The new THEO design uses HOMER’s “floating” optical bench idea and flight-quality optical mounts to maintain precise alignment with minimum mass, while being thermomechanically isolated from induced stresses the enclosure may experience. The result is a highly optimized, oscillator-only laser system, promising even higher efficiencies, improved beam quality, longer lifetimes, and over four times the pulse energy than was recently demonstrated with HOMER, which has the highest efficiency and lifetime reported for any laser of its type and class.

This innovation includes a dual-head gain module design, which removes the thermal lensing effects and allows for possible compensation by setting the proper curvature of the high reflective end mirror and fine-tuning each of the two laser diode array pump parameters. The unstable resonator cavity, in combination with the Gaussian reflective output coupler, enables aperture-free, high-power, single spatial mode laser beams in an oscillator-only zigzag slab design. This is not possible with stable cavities. The oscillator-only design produces a very highly efficient design, unmatched by earlier works or published MOPA (masteroscillator- power-amplifier) laser systems.

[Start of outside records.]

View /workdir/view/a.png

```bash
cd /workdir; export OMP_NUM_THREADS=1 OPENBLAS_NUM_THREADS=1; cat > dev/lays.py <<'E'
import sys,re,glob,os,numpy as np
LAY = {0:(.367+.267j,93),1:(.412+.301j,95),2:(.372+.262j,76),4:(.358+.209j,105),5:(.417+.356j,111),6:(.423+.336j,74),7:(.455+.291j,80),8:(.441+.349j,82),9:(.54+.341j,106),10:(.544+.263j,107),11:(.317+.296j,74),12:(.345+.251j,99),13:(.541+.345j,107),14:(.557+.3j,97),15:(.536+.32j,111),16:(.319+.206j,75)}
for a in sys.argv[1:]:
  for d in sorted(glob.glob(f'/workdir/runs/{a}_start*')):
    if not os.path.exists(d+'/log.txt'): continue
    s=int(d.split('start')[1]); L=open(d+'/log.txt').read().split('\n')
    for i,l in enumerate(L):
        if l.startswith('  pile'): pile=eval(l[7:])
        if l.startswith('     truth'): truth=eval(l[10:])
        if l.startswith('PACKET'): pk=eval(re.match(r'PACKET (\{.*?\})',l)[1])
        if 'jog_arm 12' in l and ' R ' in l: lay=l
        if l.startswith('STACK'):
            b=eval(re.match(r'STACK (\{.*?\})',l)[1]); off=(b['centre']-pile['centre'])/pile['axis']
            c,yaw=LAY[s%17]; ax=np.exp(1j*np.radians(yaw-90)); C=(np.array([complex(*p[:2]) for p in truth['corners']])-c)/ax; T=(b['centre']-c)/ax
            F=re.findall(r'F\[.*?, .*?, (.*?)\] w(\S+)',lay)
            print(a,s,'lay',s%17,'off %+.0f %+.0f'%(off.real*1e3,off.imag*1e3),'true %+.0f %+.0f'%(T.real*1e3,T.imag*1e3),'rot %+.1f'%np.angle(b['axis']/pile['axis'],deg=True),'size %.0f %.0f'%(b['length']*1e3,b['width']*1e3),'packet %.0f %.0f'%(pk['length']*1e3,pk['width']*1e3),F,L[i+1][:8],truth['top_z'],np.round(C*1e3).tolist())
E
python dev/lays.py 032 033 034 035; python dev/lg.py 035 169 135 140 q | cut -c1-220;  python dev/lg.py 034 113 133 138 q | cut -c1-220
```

The cavity in this innovation requires far fewer optical components, a full third that of the GLAS lasers of equal pulse energy, which directly translates to reduced mass, footprint, cost, complexity, and risk. The dual-head feature also allows compensation for beam quality tenability, should individual diode arrays or diode bars begin to drop prematurely. As bars reduce in performance over the life of the system, the electrical drive parameters of each head can be fine-tuned to maintain excellent beam quality, and to maintain total system BOL (beginning- of-life) performance parameters.

Finally, the long-term test was completed after the THEO laser passed 2 billion shots with zero measurable decay, and a pulse energy of 108 mJ. At the time of this reporting, THEO has been packaged and initially tested ready to advance officially to TRL-6 (technology readiness level) with proper modeling and environmental testing, but awaiting a NASA mission to fund the effort.

This work was done by Donald Coyle and Robert Frederickson of Goddard Space Flight Center; Paul Stysley, Richard Kay, and Demetrios Poulios of American University; and Kenneth Cory and Gordon Blalock of Sigma Space Corp. GSC-16362-1

Photonics Tech Briefs Magazine

This article first appeared in the January, 2014 issue of Photonics Tech Briefs Magazine.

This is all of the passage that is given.